Algunas de mis historias traen finales tapizados de palabras gloriosas e intempestivas, otras traen un suspenso mutilado de arcadas incomprensibles, y otras se pierden en las melancólicas imaginaciones de mi lector, pero la mayoría de mis defectuosas historias no tienen un final exacto, sino que dejan peligrosamente enredado un principio, una ilusión, una advertencia, o una pesadísima palabra pegada al paladar mental de mi lector para que éste la digiera como pueda. Esto es porque yo no escribo historias, sino que las perpetro inicuamente tratando de dejar el leve vestigio de una humilde huella en la densa niebla de los humanos entendimientos. Tampoco quiero domar a mis enemigos con mis historias, sino confundirlos en la armonía de la paz y fusionarlos con el sentido de la civilidad.

Sé que muchas veces usted ha querido escribir sus palabras y construir así sus historias, sílaba por sílaba, palabra por palabra, esparciendo algunas palabras livianas por aquí y por allá, poniendo algunas palabras pesadas por allá y por aquí, haciendo malabarísticos trueques entre contracciones, pronombres, artículos y otros menesteres ortográficos, poniendo en duelo los puntos con las comas, incrustando un diptongo por aquí, o tal vez por allá, y confrontando abiertamente a los guiones cortos con los acentos largos para poder adornar su historia; pero no lo logra, y se frustra.

A mí me pasa esto a menudo; no siempre, pero a menudo, pero cuando logro hacer que mi pluma fluya ágilmente sobre el papel como la sangre lo hace de las heridas abiertas, escribo mis historias tratando de identificarme con sus sueños, en un intento de vocear a todo pulmón lo que usted no se atreve, a recriminar al mundo como usted lo quisiera hacer, a criticar por usted lo incriticable que otros no osan criticar, y a tirar esa dura piedra con fuerza inusitada para que usted no tenga que esconder su mano.

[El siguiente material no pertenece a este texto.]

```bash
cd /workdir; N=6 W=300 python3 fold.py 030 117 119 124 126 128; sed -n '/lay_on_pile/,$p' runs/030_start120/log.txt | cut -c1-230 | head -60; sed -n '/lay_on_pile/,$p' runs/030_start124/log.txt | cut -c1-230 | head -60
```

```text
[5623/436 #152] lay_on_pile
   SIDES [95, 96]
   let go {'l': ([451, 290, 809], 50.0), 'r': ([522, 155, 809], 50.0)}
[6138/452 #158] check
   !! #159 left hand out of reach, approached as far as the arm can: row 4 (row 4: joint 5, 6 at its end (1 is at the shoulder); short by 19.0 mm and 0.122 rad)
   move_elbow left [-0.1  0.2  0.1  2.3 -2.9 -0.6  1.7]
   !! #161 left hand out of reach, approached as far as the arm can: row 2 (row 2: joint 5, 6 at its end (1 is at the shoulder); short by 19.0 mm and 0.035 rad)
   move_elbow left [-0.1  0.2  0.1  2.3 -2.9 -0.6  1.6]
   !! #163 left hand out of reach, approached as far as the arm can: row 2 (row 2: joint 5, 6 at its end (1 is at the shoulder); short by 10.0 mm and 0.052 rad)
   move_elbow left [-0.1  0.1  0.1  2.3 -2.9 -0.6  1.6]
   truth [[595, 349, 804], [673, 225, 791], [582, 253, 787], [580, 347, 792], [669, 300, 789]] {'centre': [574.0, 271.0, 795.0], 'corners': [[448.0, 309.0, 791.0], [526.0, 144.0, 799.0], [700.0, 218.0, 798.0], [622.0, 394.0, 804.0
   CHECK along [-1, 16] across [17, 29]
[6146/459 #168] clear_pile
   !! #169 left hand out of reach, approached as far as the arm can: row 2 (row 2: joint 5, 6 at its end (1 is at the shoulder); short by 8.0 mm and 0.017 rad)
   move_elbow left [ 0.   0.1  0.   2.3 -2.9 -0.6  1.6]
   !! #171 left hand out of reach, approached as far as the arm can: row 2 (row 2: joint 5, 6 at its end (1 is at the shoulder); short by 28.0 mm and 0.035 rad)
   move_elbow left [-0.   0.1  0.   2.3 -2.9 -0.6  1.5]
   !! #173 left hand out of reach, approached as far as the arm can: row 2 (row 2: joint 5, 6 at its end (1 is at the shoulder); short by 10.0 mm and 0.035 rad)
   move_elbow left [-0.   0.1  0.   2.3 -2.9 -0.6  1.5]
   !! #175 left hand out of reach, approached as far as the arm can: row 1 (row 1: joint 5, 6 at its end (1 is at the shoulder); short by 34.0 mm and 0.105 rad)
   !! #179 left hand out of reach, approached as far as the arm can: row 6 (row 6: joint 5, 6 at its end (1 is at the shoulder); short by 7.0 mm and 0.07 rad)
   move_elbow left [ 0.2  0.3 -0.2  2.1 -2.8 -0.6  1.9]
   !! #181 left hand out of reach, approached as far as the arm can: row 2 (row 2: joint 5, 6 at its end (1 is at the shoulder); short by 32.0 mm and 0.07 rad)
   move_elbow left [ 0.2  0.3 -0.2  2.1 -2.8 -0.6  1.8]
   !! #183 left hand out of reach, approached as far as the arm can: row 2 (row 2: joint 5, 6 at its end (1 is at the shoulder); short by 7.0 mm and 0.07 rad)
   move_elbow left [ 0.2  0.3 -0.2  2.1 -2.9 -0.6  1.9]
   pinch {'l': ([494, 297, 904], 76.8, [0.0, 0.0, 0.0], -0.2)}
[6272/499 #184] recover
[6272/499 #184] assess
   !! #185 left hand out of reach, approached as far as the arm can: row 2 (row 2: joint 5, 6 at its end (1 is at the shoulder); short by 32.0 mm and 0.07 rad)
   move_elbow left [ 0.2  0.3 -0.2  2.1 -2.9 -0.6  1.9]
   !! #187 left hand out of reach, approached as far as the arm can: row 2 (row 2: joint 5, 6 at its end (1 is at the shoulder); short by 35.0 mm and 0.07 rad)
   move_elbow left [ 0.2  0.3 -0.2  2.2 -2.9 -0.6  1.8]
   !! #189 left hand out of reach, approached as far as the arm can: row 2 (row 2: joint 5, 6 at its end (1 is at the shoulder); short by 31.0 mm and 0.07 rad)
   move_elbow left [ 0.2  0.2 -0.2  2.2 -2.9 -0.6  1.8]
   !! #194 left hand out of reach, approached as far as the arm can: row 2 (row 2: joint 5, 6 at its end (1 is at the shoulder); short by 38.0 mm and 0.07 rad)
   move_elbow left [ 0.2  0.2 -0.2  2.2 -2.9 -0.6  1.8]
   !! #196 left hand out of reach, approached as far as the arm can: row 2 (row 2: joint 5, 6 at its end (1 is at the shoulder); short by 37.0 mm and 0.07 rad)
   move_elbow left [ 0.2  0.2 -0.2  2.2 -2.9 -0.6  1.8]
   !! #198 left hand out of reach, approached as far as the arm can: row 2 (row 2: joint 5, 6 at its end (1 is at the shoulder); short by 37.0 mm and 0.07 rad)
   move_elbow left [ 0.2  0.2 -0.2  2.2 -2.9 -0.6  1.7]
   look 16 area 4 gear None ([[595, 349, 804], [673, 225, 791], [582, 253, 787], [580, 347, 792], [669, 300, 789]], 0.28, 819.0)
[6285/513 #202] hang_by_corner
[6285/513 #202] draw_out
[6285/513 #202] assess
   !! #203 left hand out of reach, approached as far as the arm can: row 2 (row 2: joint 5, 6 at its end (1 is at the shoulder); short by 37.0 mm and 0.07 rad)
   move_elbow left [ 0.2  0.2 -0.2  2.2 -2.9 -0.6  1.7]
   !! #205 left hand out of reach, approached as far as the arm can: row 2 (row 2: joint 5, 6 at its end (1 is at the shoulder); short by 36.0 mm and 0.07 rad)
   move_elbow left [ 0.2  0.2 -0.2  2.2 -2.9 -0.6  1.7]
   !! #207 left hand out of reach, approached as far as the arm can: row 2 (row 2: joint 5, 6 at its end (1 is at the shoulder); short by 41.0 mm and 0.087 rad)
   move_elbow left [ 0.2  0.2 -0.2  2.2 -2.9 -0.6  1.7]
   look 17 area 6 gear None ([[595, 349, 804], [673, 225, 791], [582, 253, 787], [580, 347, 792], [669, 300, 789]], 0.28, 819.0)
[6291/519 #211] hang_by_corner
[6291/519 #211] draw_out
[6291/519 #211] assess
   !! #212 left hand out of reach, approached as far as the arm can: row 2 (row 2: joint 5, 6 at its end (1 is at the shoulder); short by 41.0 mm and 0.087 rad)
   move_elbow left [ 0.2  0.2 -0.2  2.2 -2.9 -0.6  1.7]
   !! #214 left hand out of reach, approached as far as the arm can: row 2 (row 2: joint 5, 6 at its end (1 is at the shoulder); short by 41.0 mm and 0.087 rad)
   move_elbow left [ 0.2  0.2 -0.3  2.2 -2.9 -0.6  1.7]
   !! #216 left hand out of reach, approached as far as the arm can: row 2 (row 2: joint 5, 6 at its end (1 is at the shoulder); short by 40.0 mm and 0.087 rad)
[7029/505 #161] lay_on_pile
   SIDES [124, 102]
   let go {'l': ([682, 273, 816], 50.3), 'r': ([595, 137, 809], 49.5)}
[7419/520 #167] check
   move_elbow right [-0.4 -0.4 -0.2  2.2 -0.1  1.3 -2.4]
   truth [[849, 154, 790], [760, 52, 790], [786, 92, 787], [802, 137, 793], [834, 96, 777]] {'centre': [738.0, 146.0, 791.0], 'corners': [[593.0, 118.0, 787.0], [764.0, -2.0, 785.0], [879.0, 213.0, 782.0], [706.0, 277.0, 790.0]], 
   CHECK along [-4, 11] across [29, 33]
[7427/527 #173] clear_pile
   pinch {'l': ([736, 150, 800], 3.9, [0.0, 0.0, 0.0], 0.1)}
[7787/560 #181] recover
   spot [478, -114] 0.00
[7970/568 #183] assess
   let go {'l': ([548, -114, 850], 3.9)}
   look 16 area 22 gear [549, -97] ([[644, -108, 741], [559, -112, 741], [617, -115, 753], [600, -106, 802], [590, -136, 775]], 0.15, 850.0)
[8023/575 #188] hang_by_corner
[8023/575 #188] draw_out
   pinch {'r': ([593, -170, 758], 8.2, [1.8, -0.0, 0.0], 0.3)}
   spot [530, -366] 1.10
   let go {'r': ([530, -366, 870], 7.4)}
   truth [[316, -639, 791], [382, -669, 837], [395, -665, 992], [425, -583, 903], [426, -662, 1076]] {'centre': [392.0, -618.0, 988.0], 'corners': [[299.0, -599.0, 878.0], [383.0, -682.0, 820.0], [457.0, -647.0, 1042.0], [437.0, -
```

¿Por qué escribo historias de pesadas palabras? Primero, porque soy dueño absoluto de una dulce demencia, sí; soy loco y porque creo firme e impávidamente de que soy capaz de hacer hervir el océano; pero la razón más importante, propulsora y matriz que me guía a escribir mis historias es simplemente porque usted es mi lector, usted es el que revive cuidadosamente mis vertiginosas palabras e ilusiones y les asigna su propio peso, con el propio vahído de su propia imparcialidad; usted es el que las critica con justicia o las lincha con tiranía, usted es aquel que las lee todas, o las abandona con desquicio sin terminarlas.

Escribo mis historias con sus pesadas palabras para usted, para mi lector; porque después de todo, usted es el que decide adoptar o rechazar libremente los humildes epigramas que rescato con gran esfuerzo desde el fondo del profundo pozo de mis palabras, y que se las hago llegar a sus manos con la inmortal esperanza de que usted aprenda a odiarlas como a sus más bajos enemigos, o a quererlas como si fueran sus propias criaturas.